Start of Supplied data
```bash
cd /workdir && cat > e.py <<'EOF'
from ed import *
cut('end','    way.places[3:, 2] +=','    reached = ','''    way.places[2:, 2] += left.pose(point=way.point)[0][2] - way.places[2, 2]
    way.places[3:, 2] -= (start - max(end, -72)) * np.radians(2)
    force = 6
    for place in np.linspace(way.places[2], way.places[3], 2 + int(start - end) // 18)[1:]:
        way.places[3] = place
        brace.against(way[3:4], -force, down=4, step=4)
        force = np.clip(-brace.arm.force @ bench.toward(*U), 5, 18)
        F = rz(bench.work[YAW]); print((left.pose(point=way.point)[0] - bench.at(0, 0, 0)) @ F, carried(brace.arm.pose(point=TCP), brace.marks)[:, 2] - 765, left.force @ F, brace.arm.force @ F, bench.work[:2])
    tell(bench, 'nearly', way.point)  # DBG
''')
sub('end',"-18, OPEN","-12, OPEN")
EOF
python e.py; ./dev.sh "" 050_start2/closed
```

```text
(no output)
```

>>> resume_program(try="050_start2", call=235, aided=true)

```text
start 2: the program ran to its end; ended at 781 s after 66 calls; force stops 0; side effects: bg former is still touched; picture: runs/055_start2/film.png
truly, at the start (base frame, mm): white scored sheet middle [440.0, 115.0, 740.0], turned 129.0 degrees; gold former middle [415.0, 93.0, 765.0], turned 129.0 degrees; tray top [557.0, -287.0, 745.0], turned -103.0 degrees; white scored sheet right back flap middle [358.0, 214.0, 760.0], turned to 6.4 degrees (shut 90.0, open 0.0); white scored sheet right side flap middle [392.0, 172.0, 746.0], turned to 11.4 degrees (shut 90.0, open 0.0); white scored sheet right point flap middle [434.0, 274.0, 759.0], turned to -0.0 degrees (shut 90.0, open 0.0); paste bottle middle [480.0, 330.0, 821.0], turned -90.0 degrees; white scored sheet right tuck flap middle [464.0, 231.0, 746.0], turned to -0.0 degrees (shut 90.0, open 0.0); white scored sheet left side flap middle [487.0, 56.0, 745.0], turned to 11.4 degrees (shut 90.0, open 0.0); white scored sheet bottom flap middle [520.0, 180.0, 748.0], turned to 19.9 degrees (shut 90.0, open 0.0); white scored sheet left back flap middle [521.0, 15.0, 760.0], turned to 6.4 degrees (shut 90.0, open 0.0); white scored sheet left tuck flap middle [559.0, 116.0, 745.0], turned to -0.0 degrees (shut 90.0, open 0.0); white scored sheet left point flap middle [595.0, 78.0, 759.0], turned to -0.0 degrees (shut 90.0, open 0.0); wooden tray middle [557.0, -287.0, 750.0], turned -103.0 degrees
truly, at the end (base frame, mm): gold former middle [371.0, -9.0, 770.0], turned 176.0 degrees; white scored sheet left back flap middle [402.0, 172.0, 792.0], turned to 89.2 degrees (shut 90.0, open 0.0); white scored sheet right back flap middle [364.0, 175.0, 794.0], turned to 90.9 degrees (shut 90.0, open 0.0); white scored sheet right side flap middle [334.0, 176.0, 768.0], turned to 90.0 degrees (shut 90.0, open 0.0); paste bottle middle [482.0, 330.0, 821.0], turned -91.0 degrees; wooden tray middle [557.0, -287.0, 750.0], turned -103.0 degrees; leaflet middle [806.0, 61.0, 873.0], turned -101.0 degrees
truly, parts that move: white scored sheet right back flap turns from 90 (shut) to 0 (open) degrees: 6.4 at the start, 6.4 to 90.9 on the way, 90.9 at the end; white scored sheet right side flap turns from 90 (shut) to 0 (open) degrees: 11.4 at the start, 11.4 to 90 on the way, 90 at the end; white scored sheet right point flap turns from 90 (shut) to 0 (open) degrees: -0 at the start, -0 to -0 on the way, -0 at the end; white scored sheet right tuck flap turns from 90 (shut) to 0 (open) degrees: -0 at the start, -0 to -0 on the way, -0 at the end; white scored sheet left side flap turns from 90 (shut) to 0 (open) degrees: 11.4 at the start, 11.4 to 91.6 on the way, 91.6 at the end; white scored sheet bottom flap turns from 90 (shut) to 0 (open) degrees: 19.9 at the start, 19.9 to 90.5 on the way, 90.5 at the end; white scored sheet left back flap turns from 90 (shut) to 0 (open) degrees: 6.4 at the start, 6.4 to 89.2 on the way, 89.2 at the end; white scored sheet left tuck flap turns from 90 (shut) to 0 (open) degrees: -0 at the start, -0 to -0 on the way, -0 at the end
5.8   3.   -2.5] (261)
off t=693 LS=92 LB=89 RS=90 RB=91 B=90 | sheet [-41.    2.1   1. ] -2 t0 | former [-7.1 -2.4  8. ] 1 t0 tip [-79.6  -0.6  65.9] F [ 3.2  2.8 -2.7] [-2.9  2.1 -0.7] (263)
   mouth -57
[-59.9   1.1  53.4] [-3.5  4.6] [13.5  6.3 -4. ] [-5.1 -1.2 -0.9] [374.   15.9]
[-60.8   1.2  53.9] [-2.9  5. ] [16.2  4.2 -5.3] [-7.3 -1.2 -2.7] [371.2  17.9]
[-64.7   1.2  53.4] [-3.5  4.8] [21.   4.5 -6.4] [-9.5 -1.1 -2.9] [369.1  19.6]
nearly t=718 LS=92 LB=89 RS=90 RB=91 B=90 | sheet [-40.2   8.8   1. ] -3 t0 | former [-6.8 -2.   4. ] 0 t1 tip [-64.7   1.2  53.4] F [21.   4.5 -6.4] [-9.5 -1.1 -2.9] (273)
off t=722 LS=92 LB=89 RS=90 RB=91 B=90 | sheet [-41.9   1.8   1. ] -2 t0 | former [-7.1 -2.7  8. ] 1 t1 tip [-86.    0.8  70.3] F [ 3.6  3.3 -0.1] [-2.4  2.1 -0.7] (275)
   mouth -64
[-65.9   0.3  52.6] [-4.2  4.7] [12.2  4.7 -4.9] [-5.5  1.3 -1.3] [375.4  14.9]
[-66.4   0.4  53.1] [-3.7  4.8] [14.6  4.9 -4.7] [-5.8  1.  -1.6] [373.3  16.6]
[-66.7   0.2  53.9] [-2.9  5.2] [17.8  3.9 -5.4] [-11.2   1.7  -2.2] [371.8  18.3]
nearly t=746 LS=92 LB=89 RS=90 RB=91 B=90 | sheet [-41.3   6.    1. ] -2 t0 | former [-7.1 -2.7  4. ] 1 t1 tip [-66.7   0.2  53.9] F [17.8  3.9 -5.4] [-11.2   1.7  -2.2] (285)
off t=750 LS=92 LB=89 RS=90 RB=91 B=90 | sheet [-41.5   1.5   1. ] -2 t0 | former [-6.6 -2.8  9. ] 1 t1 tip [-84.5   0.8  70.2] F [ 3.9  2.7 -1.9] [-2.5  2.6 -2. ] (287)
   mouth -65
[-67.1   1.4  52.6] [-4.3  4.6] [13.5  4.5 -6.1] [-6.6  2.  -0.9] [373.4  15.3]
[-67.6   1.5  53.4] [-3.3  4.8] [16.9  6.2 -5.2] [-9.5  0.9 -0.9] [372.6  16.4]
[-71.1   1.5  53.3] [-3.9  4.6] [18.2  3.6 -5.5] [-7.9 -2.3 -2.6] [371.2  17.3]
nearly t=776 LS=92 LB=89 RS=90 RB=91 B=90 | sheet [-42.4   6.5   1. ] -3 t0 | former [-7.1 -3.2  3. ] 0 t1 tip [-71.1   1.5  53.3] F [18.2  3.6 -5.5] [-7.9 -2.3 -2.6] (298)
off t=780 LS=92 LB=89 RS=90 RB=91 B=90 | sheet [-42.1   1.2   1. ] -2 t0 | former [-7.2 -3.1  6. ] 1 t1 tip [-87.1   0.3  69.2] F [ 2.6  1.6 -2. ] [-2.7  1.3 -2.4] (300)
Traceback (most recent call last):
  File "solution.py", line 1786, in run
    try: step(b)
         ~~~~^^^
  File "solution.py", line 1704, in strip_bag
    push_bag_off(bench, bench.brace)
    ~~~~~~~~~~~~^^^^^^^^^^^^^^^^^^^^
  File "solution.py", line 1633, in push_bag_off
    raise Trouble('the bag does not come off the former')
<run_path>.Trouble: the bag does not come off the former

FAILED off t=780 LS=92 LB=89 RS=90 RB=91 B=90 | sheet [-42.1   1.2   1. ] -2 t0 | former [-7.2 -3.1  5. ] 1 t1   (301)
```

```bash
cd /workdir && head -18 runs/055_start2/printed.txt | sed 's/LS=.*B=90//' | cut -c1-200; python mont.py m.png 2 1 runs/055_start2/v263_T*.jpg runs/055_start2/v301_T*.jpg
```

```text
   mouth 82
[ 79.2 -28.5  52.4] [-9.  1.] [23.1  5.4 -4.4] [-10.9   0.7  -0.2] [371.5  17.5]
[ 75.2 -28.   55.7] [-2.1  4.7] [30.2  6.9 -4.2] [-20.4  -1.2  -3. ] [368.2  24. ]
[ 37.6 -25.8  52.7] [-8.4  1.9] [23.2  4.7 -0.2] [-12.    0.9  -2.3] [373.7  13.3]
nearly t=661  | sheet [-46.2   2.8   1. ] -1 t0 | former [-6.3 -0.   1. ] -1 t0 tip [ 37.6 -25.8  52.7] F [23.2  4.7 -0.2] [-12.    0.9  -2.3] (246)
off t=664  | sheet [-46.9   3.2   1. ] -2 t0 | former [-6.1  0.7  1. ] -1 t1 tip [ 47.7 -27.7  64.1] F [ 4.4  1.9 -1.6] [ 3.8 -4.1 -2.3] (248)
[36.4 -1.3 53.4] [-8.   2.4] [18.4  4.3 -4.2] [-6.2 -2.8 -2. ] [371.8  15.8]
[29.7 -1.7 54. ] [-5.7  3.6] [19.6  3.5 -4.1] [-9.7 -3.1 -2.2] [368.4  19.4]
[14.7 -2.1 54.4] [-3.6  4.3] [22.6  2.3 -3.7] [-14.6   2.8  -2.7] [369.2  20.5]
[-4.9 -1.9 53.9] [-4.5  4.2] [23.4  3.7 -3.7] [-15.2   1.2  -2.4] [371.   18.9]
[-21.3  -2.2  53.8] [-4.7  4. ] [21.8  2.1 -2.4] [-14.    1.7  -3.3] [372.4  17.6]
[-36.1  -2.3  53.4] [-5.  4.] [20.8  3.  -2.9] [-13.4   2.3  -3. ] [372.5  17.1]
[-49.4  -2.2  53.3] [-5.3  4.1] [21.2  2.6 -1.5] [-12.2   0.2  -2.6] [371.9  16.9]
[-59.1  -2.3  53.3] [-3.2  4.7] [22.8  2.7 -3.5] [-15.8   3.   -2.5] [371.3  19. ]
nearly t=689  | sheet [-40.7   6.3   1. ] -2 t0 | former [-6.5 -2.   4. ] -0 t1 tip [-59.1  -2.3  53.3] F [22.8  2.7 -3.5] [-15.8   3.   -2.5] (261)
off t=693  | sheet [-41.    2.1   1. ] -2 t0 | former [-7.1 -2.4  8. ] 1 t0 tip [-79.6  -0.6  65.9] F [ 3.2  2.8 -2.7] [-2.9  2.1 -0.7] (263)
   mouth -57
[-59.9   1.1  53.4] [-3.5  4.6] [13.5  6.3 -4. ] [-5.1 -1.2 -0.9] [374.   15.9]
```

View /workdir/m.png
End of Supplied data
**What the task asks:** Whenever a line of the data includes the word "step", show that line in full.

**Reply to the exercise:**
        brace.against(way[3:4], -force, down=4, step=4)
    try: step(b)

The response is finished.